Es war einmal..., Il était une fois..
Robert Schumann (1810-1956) : Märchenerzählunge, op. 132 pour clarinette, alto et piano ; Fantasiestücke pour piano et clarinette, op. 73 ; Märchenbilder pour piano et alto, op. 113 ; Jörg Widmann (1973) : Es was einmal ... Fünf Stücke im Märchenton pour clarinette, alto et piano. Tabea Zimmermann, alto, Jörg Wildman, clarinette, Dénes Várjon, piano. DDD-2017-Notice en allemand, anglais et français. 70'29". Myrios MYR020
Dès les premières secondes, on est littéralement envoûté par ces trois merveilleux musiciens ! C'est le dernier Schumann tourmenté que l'on entend dans ces quatre Märchenerzählunge, ces quatre contes de fées issus du romantisme allemand qui ne sont pas écrits pour les enfants mais qui, plus sombres ou noirs, reflètent l'inquiétude des artistes après l'échec de la révolution allemande de mars 1848. Cet opus 132 sera la dernière oeuvre de musique de chambre de Schumann. Ses quatre pièces ont été écrites en octobre 1853. Quatre mois plus tard, en février 1854, le compositeur se jettera dans le Rhin.
Schumann n'aime guère les noms traditionnels de formes musicales : sonates, préludes, ... Il adore, par contre, le terme fantaisie que l'on retrouve souvent dans son catalogue ; c'est le cas des trois fantasiestücke pour clarinette et piano, op. 73, de 1849. Le compositeur y explore tous les registres de la clarinette, un instrument qui correspond particulièrement bien à sa personnalité rêveuse et tourmentée.
Dans les Märchenbilder op. 113 de 1851, c'est l'alto qui est à l'oeuvre avec sa tessiture médiane tellement exigeante pour l'interprète. L'univers mélancolique de Schumann s'exprime totalement dans ces quatre contes évoqués par une succession de tempi inhabituelle : lent- vif - très vif - lent.

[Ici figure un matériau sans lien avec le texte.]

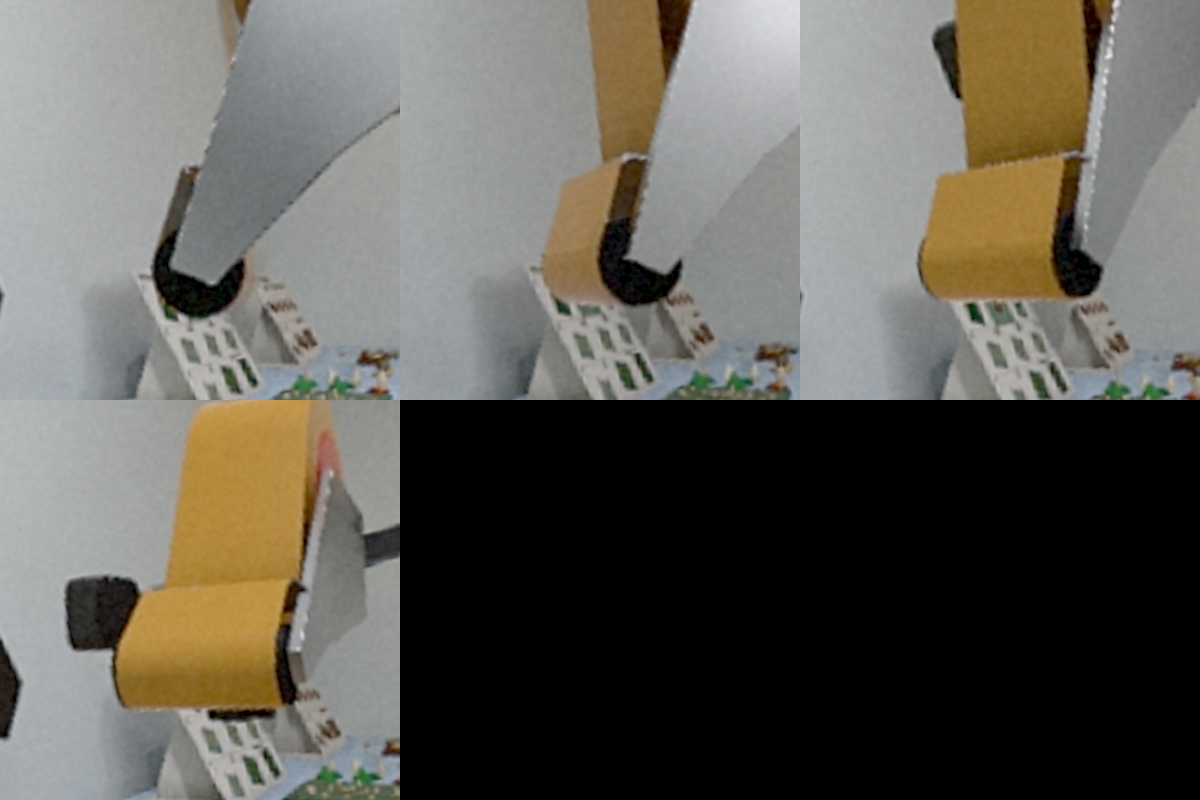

C'est peut-être le plus accompli des trois cycles ! La dernière pièce (langsam, mit melancolischem Ausruck - lent, avec une expression mélancolique) est en elle-même un chef d'oeuvre de nostalgie de l'homme qui, au sommet de son art, arrive au terme de ses capacités créatrices.
Notons que, dans ces trois cycles, aucune des pièces ne possède de sous-titre, laissant ainsi complètement notre imaginaire se perdre dans ses propres rêves !
Les cinq pièces de Es war einmal de Jörg Wildman ont, chacune, un sous-titre évocateur : (1) Es war einmal - il était une fois, (2) Fata Morgana- la fée Morgane des légendes du Roi Arthur, (3) Die Eishöhle - la grotte de glace, (4) Von Mädchen und Prinzen - des jeunes filles et des princes, (5) Und wenn sie nicht gestorben sind - et s'ils ne sont pas morts. Une nouvelle petite demi-heure de rêve et d'évasion dans un langage plus moderne ! Les trois artistes se réunissent régulièrement ; leur entente et leur complicité sont évidentes. On jouit de la pureté du son de la clarinette de Wildman et de la précision de l'alto de Zimmermann dans ces morceaux dont Várjon déjoue toutes les chausse-trappes qui sont dissimulées dans des partitions qui exigent une technique et une musicalité sans faille de la part des différents protagonistes.
Le livret est un objet d'art en lui-même, d'une part, par ses illustrations, et, d'autre part, par les profondes réflexions et les analyses bien documentées de Stephan Cahen et de Jörg Wildman.
Un enregistrement indispensable à tout mélomane, qu'il soit schumanien ou pas (l'adjectif est relatif ici au musicien du XIXe siècle et non à l'homme politique du XXe).